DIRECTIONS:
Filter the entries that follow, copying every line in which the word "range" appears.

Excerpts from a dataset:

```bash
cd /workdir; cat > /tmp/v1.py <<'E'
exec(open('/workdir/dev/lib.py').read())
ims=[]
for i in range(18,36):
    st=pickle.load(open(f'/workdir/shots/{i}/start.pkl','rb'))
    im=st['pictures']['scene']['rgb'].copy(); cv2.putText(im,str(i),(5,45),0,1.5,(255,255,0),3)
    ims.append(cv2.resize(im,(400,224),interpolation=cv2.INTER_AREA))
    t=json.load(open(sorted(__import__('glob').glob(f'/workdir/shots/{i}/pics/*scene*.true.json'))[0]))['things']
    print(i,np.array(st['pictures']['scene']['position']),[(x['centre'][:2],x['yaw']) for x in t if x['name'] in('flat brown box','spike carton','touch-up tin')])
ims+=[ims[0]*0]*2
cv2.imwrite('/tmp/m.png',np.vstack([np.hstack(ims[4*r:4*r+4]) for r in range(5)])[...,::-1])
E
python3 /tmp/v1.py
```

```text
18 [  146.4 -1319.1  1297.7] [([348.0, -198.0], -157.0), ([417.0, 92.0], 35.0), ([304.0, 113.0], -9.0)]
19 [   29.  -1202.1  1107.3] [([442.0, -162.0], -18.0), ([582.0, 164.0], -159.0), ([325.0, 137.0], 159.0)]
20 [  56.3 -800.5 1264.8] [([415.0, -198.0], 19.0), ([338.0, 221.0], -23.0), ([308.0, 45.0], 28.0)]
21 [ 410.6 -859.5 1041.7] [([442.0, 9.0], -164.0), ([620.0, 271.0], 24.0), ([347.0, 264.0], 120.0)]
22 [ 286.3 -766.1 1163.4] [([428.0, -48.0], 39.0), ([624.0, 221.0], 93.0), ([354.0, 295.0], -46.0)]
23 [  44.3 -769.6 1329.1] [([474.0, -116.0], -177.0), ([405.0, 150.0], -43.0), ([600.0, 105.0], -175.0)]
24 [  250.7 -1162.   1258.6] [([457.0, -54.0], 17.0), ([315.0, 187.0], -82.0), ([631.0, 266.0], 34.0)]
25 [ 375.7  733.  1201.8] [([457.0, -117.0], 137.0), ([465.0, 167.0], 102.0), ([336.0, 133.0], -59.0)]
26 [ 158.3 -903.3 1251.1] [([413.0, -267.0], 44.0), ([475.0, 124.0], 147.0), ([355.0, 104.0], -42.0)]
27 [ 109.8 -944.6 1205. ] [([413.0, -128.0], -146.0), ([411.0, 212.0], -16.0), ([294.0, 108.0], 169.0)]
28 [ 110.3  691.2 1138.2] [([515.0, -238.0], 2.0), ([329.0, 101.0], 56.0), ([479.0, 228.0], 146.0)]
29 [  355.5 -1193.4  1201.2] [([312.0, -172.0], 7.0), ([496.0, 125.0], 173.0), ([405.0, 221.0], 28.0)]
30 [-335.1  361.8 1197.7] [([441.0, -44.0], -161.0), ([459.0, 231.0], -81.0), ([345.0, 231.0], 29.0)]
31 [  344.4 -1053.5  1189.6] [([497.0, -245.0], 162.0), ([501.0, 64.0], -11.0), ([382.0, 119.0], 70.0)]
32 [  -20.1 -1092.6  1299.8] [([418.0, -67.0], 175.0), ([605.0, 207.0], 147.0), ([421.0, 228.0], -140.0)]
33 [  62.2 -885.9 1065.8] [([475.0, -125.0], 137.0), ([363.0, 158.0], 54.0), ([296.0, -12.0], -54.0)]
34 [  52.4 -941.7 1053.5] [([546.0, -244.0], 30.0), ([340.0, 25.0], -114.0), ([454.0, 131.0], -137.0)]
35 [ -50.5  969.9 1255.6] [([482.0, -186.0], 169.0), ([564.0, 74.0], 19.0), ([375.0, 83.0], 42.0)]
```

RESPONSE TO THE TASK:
for i in range(18,36):
cv2.imwrite('/tmp/m.png',np.vstack([np.hstack(ims[4*r:4*r+4]) for r in range(5)])[...,::-1])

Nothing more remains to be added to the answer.